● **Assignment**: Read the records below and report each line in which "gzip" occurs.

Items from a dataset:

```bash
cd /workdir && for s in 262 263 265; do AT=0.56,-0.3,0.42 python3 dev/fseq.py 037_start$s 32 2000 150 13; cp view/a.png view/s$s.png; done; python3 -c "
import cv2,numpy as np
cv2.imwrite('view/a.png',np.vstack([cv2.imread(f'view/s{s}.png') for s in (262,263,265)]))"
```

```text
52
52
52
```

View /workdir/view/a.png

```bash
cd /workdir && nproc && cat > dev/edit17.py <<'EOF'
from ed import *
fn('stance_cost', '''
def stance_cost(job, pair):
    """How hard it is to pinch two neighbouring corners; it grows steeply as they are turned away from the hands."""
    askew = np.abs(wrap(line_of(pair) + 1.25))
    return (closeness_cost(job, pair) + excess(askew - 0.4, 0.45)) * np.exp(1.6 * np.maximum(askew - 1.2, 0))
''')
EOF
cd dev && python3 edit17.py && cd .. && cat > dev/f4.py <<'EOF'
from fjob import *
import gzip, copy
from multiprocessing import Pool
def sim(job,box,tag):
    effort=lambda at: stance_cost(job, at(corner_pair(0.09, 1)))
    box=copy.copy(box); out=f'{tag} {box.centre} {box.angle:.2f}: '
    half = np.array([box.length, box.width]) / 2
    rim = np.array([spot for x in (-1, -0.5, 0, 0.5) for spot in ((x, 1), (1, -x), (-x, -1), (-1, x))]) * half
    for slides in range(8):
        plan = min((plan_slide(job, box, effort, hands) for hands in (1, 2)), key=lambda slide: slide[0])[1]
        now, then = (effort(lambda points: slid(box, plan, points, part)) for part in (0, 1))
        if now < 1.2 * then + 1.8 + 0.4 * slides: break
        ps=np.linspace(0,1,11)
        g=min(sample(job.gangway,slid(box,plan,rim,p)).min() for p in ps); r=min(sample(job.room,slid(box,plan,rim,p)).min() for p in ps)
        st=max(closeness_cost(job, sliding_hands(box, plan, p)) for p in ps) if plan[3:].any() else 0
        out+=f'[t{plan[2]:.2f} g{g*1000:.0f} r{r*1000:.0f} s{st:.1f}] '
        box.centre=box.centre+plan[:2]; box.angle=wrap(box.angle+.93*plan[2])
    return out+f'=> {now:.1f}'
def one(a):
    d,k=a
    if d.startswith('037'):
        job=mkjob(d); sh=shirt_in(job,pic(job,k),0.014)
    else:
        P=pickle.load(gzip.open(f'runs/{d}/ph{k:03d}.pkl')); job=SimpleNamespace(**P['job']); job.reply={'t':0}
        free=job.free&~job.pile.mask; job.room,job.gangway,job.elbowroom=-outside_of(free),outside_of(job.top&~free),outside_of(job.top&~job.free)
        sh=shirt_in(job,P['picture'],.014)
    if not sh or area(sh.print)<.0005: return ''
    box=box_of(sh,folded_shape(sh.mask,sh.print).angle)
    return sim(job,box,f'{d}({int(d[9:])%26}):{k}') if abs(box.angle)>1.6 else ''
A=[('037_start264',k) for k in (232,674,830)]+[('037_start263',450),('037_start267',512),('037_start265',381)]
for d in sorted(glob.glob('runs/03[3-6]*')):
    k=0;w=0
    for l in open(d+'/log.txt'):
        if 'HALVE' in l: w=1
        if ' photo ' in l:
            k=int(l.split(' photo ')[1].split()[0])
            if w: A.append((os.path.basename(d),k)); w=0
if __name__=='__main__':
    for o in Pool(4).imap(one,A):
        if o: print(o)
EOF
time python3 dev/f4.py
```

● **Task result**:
import gzip, copy
        P=pickle.load(gzip.open(f'runs/{d}/ph{k:03d}.pkl')); job=SimpleNamespace(**P['job']); job.reply={'t':0}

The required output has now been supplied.